Episode 358 - Damaged Characters

Jan 22, 2018

4 likes, 2 comments

This week we mine Banes's ideas about damaged protagonists. Does having physiologically damaged protagonists (as opposed to merely flawed), make them more realistic or relatable? I think we came to the conclusion that this isn't necessarily the case at all, in fact it can mean the opposite sometimes. Where that sort of “damage” can come in useful it making your character more interesting, in that they can make unusual choices that serve the story nicely and stop it being too predictable. Where “damaged” characters were used badly was in popular mainstream comics where the idea became something of a fad and therefore a cliche, and so uninteresting and trite. This week Gunwallce has given us the theme to Doc2DWho. It has the apprehensive feel of oldschool Doctor Who, entering the darkness and unknown, this music is spatial and atmospheric. THANKS AGAIN TO ALL WHO DONATED TO OUR INDIEGOGO!

Episode 349 - Bad Gods

Nov 20, 2017

3 likes, 4 comments

This is the Quackcast where I get things wrong! Haha, I DO love to imagine that I know everything but fortunately Tantz and Pit are there to correct me!
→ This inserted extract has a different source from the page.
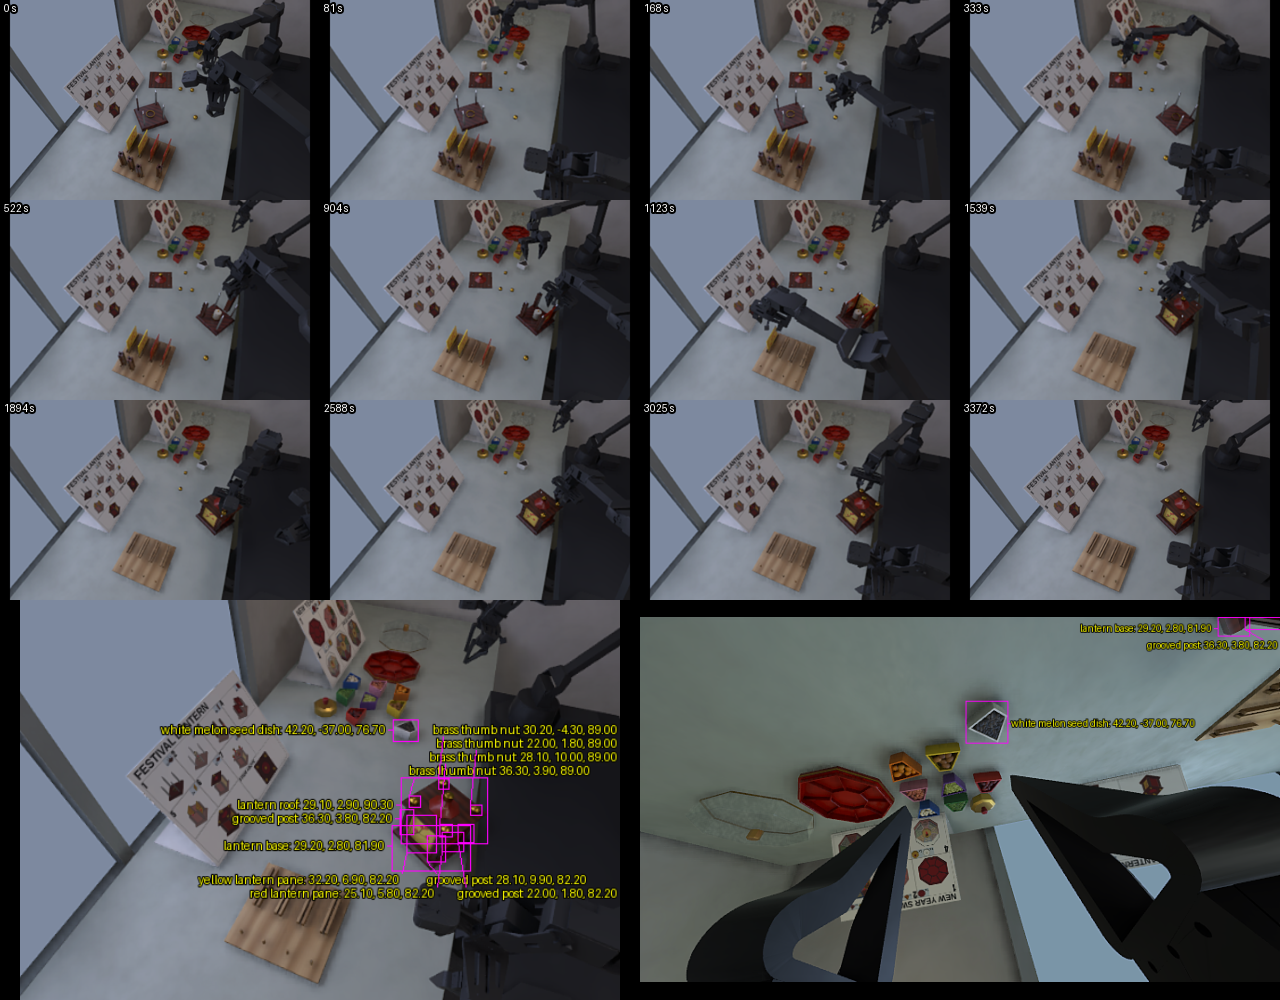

For this Quackcast I was thinking about the way we assign villains when there's a religious theme or anything influenced by mythology really. You know the way Hel in Thor Ragnarok and Hades in the Disney movie Hercules are cast as villains just because they're in charge of death, even though in the mythology they're not supposed to be bad guys at all. Perhaps it's our modern Christian influenced culture that makes us wrongly associate death with the bad guys…? Our topic meanders a little but it's mainly about how our interpretation of mythology and legend in modern pop-culture is influenced by our modern ways of thinking, which causes things to be quite drastically changed. This week Gunwallce has given us the theme to Puppets and strings - a sepulchral, hollow, sombre theme, yet also grand and portentous! Stirring, melancholic, epic.